----- Original Message ----- From: "Vladislav Prodan" <univers...@ukr.net>
To: "Steven Hartland" <kill...@multiplay.co.uk>
Cc: <curr...@freebsd.org>; <f...@freebsd.org>
Sent: Sunday, January 27, 2013 3:13 PM
Subject: Re[2]: Re[2]: AHCI timeout when using ZFS + AIO + NCQ




----- Original Message ----- From: "Vladislav Prodan" <univers...@ukr.net>

>> Is it always the same disk, of so replace it SMART helps identify issues
>> but doesn't tell you 100% there's no problem.
> > > Now it has fallen off a different HDD - ada0.
> I'm 99% sure that MHDD will not find problems in HDD - ada0 and ada2.
> I still have three servers with similar chipsets that have similar problems
> with blade ahci times out.

I notice your disks are connecting at SATA 3.x, which rings bells. We had
a very similar issue on a new Supermicro machine here and after much
testing we proved to our satisfaction that the problem was the HW.

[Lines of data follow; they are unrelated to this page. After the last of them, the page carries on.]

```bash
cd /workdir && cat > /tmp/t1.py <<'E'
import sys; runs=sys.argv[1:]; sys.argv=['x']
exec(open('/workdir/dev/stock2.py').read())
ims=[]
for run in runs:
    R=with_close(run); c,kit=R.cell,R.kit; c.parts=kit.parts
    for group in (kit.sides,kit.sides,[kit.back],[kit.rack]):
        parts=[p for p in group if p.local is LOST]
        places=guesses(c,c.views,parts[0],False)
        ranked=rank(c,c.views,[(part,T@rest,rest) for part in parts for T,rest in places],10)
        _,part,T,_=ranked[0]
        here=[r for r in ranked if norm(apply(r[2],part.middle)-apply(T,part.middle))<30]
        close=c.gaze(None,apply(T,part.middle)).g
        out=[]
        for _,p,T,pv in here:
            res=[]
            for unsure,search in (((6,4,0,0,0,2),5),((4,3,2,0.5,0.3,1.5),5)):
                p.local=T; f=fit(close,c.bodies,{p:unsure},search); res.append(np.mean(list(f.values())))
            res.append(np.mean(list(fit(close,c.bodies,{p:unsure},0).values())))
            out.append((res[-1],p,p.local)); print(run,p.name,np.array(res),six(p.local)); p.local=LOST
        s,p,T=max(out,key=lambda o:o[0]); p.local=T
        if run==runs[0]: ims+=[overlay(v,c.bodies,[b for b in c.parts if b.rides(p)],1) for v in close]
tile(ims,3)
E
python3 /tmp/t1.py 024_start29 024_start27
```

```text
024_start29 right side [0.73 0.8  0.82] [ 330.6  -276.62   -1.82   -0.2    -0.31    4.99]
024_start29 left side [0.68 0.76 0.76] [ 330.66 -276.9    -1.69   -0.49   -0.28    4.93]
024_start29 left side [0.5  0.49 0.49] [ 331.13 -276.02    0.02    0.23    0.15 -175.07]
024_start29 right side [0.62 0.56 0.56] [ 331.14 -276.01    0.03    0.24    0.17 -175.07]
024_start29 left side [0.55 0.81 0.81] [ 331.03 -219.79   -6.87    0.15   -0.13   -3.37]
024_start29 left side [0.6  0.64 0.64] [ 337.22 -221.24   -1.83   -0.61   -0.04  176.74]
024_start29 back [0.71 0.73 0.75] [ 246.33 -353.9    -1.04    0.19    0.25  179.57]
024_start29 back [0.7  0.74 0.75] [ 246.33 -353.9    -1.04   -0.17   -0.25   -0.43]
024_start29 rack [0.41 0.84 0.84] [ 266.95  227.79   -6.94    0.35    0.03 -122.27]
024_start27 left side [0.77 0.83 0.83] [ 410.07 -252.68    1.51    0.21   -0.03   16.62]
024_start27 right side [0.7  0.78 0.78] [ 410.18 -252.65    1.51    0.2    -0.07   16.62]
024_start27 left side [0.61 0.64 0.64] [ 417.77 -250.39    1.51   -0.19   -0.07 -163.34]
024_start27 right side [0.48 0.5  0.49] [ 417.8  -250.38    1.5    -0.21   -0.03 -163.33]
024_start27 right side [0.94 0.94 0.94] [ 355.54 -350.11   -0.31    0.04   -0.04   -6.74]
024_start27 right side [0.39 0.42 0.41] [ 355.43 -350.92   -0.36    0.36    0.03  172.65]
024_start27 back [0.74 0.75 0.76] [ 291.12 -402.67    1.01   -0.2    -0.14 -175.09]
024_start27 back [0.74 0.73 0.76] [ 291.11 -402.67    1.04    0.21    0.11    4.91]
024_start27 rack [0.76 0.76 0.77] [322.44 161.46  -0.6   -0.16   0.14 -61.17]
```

I have a motherboard ASUS M5A97 PRO
http://www.asus.com/Motherboard/M5A97_PRO/#specifications
Has replacement SATA data cables.
Putting hard RAID controller does not guarantee data recovery at his death.

Not sure what that has to do with cable / track lengths via things
like a backplane?

Do you or do you not have a hotswap backplane?

Essentially the combination of SATA 3 speeds the midplane / backplane
degraded the connection between the MB and HDD enough to cause
the disks to randomly drop when under load.

If we connected the disks directly to the MB with SATA cables the
problem went away. In the end we had midplanes changed from an
AHCI pass-through to active LSI controller.

So if you have any sort of midplane / backplane connecting your disks
try connecting them direct to the MB / controller via known SATA 3.x
compliant cables and see if that stops the drops.

Another test you can do is to force the disks to connect at SATA 2.x
this also fixed it in our case, but wasn't something we wanted to
put into production hence the controller swap.

To force SATA 2 speeds you can use the following in /boot/loader.conf
where 'X' is disk identifier e.g. for ada0 X = 0:-
hint.ahcich.X.sata_rev=2

This is still worth trying as it could still indicate a problem
with your controller, cables or disks.